He is one of the most divisive men in education, notorious for making derogatory comments about teachers and for fierce clashes with unions.
Now the work of former Ofsted chief inspector Chris Woodhead has met with royal approval - he was knighted in this year's Queen's Birthday Honours.
Sir Chris, now chairman of independent schools group Cognita and professor of education at Buckingham University, controversially claimed in 1995 that there were 15,000 incompetent teachers.
He has since denounced Ofsted as an "irrelevance" and "a waste of public money". And two years ago Sir Chris revealed he had motor neurone disease, saying he would rather kill himself than die in agony from the illness.

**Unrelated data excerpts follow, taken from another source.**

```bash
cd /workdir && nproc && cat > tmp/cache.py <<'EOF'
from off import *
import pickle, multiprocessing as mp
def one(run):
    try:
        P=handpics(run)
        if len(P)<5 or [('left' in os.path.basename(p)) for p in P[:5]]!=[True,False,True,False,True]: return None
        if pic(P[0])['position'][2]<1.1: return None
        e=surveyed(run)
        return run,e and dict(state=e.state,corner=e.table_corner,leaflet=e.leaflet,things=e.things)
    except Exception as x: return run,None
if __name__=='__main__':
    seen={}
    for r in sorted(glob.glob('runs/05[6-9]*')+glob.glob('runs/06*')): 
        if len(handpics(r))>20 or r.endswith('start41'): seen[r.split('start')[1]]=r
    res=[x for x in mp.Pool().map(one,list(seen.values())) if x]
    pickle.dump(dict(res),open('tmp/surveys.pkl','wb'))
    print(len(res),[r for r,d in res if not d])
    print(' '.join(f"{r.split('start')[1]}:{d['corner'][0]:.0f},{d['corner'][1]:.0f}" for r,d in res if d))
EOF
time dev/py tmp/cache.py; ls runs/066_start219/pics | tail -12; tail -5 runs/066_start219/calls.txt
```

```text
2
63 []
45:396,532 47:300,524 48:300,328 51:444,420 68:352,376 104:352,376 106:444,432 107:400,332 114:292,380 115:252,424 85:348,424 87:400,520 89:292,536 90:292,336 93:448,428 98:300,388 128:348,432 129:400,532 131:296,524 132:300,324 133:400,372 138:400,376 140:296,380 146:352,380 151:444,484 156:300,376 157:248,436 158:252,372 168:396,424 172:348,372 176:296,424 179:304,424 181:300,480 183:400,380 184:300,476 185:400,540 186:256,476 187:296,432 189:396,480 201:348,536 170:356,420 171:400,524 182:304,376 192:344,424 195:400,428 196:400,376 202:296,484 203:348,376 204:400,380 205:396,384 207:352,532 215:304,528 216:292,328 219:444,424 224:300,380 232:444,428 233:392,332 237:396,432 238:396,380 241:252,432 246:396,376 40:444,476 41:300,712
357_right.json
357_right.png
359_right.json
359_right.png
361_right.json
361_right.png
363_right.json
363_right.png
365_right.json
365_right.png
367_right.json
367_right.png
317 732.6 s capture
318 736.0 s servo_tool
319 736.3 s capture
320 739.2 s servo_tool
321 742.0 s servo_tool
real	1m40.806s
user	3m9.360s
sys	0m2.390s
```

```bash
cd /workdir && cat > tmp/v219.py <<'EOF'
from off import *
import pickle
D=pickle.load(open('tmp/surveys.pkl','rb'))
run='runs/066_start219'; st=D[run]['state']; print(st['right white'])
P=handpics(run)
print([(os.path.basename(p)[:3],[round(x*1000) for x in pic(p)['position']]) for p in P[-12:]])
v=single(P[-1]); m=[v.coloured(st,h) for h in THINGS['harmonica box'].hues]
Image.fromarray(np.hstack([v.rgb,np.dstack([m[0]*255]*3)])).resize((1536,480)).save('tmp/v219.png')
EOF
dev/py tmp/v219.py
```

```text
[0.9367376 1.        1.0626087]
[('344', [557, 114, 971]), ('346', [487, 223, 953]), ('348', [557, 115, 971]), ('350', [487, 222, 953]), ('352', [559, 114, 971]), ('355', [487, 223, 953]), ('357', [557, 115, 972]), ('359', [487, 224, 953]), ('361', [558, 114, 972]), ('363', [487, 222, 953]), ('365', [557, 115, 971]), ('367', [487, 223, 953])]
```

Education secretary Michael Gove said: "I would like to congratulate Sir Chris Woodhead on his thoroughly deserved knighthood. Sir Chris has worked tirelessly in the world of education for most of his life. He has played a critical role in driving school improvement under successive governments."
Alan Smithers, director of the Centre for Education and Employment Research at Buckingham University, said Sir Chris "richly deserved" the honour and praised his "razor-sharp mind".
"He led Ofsted through a critical formative period and delivered quite exacting cycles of inspection on time and to a high standard. This did lead him to say unpopular things which upset people, but it doesn't mean they weren't accurate," Professor Smithers said.
But John Bangs, the NUT's former head of education, said the knighthood could be seen to be for "services to the Tory party".
He added: "Before he took over at Ofsted he portrayed himself as being sympathetic to the views of teachers. He negotiated everything with unions and his relationships with them were cordial. When he became inspector things changed."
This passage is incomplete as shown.